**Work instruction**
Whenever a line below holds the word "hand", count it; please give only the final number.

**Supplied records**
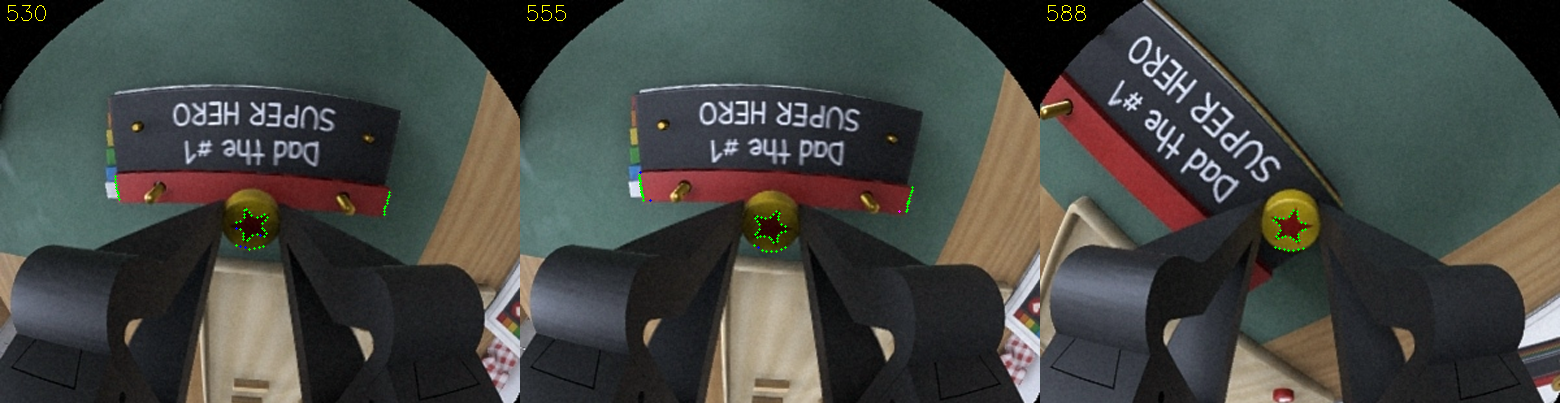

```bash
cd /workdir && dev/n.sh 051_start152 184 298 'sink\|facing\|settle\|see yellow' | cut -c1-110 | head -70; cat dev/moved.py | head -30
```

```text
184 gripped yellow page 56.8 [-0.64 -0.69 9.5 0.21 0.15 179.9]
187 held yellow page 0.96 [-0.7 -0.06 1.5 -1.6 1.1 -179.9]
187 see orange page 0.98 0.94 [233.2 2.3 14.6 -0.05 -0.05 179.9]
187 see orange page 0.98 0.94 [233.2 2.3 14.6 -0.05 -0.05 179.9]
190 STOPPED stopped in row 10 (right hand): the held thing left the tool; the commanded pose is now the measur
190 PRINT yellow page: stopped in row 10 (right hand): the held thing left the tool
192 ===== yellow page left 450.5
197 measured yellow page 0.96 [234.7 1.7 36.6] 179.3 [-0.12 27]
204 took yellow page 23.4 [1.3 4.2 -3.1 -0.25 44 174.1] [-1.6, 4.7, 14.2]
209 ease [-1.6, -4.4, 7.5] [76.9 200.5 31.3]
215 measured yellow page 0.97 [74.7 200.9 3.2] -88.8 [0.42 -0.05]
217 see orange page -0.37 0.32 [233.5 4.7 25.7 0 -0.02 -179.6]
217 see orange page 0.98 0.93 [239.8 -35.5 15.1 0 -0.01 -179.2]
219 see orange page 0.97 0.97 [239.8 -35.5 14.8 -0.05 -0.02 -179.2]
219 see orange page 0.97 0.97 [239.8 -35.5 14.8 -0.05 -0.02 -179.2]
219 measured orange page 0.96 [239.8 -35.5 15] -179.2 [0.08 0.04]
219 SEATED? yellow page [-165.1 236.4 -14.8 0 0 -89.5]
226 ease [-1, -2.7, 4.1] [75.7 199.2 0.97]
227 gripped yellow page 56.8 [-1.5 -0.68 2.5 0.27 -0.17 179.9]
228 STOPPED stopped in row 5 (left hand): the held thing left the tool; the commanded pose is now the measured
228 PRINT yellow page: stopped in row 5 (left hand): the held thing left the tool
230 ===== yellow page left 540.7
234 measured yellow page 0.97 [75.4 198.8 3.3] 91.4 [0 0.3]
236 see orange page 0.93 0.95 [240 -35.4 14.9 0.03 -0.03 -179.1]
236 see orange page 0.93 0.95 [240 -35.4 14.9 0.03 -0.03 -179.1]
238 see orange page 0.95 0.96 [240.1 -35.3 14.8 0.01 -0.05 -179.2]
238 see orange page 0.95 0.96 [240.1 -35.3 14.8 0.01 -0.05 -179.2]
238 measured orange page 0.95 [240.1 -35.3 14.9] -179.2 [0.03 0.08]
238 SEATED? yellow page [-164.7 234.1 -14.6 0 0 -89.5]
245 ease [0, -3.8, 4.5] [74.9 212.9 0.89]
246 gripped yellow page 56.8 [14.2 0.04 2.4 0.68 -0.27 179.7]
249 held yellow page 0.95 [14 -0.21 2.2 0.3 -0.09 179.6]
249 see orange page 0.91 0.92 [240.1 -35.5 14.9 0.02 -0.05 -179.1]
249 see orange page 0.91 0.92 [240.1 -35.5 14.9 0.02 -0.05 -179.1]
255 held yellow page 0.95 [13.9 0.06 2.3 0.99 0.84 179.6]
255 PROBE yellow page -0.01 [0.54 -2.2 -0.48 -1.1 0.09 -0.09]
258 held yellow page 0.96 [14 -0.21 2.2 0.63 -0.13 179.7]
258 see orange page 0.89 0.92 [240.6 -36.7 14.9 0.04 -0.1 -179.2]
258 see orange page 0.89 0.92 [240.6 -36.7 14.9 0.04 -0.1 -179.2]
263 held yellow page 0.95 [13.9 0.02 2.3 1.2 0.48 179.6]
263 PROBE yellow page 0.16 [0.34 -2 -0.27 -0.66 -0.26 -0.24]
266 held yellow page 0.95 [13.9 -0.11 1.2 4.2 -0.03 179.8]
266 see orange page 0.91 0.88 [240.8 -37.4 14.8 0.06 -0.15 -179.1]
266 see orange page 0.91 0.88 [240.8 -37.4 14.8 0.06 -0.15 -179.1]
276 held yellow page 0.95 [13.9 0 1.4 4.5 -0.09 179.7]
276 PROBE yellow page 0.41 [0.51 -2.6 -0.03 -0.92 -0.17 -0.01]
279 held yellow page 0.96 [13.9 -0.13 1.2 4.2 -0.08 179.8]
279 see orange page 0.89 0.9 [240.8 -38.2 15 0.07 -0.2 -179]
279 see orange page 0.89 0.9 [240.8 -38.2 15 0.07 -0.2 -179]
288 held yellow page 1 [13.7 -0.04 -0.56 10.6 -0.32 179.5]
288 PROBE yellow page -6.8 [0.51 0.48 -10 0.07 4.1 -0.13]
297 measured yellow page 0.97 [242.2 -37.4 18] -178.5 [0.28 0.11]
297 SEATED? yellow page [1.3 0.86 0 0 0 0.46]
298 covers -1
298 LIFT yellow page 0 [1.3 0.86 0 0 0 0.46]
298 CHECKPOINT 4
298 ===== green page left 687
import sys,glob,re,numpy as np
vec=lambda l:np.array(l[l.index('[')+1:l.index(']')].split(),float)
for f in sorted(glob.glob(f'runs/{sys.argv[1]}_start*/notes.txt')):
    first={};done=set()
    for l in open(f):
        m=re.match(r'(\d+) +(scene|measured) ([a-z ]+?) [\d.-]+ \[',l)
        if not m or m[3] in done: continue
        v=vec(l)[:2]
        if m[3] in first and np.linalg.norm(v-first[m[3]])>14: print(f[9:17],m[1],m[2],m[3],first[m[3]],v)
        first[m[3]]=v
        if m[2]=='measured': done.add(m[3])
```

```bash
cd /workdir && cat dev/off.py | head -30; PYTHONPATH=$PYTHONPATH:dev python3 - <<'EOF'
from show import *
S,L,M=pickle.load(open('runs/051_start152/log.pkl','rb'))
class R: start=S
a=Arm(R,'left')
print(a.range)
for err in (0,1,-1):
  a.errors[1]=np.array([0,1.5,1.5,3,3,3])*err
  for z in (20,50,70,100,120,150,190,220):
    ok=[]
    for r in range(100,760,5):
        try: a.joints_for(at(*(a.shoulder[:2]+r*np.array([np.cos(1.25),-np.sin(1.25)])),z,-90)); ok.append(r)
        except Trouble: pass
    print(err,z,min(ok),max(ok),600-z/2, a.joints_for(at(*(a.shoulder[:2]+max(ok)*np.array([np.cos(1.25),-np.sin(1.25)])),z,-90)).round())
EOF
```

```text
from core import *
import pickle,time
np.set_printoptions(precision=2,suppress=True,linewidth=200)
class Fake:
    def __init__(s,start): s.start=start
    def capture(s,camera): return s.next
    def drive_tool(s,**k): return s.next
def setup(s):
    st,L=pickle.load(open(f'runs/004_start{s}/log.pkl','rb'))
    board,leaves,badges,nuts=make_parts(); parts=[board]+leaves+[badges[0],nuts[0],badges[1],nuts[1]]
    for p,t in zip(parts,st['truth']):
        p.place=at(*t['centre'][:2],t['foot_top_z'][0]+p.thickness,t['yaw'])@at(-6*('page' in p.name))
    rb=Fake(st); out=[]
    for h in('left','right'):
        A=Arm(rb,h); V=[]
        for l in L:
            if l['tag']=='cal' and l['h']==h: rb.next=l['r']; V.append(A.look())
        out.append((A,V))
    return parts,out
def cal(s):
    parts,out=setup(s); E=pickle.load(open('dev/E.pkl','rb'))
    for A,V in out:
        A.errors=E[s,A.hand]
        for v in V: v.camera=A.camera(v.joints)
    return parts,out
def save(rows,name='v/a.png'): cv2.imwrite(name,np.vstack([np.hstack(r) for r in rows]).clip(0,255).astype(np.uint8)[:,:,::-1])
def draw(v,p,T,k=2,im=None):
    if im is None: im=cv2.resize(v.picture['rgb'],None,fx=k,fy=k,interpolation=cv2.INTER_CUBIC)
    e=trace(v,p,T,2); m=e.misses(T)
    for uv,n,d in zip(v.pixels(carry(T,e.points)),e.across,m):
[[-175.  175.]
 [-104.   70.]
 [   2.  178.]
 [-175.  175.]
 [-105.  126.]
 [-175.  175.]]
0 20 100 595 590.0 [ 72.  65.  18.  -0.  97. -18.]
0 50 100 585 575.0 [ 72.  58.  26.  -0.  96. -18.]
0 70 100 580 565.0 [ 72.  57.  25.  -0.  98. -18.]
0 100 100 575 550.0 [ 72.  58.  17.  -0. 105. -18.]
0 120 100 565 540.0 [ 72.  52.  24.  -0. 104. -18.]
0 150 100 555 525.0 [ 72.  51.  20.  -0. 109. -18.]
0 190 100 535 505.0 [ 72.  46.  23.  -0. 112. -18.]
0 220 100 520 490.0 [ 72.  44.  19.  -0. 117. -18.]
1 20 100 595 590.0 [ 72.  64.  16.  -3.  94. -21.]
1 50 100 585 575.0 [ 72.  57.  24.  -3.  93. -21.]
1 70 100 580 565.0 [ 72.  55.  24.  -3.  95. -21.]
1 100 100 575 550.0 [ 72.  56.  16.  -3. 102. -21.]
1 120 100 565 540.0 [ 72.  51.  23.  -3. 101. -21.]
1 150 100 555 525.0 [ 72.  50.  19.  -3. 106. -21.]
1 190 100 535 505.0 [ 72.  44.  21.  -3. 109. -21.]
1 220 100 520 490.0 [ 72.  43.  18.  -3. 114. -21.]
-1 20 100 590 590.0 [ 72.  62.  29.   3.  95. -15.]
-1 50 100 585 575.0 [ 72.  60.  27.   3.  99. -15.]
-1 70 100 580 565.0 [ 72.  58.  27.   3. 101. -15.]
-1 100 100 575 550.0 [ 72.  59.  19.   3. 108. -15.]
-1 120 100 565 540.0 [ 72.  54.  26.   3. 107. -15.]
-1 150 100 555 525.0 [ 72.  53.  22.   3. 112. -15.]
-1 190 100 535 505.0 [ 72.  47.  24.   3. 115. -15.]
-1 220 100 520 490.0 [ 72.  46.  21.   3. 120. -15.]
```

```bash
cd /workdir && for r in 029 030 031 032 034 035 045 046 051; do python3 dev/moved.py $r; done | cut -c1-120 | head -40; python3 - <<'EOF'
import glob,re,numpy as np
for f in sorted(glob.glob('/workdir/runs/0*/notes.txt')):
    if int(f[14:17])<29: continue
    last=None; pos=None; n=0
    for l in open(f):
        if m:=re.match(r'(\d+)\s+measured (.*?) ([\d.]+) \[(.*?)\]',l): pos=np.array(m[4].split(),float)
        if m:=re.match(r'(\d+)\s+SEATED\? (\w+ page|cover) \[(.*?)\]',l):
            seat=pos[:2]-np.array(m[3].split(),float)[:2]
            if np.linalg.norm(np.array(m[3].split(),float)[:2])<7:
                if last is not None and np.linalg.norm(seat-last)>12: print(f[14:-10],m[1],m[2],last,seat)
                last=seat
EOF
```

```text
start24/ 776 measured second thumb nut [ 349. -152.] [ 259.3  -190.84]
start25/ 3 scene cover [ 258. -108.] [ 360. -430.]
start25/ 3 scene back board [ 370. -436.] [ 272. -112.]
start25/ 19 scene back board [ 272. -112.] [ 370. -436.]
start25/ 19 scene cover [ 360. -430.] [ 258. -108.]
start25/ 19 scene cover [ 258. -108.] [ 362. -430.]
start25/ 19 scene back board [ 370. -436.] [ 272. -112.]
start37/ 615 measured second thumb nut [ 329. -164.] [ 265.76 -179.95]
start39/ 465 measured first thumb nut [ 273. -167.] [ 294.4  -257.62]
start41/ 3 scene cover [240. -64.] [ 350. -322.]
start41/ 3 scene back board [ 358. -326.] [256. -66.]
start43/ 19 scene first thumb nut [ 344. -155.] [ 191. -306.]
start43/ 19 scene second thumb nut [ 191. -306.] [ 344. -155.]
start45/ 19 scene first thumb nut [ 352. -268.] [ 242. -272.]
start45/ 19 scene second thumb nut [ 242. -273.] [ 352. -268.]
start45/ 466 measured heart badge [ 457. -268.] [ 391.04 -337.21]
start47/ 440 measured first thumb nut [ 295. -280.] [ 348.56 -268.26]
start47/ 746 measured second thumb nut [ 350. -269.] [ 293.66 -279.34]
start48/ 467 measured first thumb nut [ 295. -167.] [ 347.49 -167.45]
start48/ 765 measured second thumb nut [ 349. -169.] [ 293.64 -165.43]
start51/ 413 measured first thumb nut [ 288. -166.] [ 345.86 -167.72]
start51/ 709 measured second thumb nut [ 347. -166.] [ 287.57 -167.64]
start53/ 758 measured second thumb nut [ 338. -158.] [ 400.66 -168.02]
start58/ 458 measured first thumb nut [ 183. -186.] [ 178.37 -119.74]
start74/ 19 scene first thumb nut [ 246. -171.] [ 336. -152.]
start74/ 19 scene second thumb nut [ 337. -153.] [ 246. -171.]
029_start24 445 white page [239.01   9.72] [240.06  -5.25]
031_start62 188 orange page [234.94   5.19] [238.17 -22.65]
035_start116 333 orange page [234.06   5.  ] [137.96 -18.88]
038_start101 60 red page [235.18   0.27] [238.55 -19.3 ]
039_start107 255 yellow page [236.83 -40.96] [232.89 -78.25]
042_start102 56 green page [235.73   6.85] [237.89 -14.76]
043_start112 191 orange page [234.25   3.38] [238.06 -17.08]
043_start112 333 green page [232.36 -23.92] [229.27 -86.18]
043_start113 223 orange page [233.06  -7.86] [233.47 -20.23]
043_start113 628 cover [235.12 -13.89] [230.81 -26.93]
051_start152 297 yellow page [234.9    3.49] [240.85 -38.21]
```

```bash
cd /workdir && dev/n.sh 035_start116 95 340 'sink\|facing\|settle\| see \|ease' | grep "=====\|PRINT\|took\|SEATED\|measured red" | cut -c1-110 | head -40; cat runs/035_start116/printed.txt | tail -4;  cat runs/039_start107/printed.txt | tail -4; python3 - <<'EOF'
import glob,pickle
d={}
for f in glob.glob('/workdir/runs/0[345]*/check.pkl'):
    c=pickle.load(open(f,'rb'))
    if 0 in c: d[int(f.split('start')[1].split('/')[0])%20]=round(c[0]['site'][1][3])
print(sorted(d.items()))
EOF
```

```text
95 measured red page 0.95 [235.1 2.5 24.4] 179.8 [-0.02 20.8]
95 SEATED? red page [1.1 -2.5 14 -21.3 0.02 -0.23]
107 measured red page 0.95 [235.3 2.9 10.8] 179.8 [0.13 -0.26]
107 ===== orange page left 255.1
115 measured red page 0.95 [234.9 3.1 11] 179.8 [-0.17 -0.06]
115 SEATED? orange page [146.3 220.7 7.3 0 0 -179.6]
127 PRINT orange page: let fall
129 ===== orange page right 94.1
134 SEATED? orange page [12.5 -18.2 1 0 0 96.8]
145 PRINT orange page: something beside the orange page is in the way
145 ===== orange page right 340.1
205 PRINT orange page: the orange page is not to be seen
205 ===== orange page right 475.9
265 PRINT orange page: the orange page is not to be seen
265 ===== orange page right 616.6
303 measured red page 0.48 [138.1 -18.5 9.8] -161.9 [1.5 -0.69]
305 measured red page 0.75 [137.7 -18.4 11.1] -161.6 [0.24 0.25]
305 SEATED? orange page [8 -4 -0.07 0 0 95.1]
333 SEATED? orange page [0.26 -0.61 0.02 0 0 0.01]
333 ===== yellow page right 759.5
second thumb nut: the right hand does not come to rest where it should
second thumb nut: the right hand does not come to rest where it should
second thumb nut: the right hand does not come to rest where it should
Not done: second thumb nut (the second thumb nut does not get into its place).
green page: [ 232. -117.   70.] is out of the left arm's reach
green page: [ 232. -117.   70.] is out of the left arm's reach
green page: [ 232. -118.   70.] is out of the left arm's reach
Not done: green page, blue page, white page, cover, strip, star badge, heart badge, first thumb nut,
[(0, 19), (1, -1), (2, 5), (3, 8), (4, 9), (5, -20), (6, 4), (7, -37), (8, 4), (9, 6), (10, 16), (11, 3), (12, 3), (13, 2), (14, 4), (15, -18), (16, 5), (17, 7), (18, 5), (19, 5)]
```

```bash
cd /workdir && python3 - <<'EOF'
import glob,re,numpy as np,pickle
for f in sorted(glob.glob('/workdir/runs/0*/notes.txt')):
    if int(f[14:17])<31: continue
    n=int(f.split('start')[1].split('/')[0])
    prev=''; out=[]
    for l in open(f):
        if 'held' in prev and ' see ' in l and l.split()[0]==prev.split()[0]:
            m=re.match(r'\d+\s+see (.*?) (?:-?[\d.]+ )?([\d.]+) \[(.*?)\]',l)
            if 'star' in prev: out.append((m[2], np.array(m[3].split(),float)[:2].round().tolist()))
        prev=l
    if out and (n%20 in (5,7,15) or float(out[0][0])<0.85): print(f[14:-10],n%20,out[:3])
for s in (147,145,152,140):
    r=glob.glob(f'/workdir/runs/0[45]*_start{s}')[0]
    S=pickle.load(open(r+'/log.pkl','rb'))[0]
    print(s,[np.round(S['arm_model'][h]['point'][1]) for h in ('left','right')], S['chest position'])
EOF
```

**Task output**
8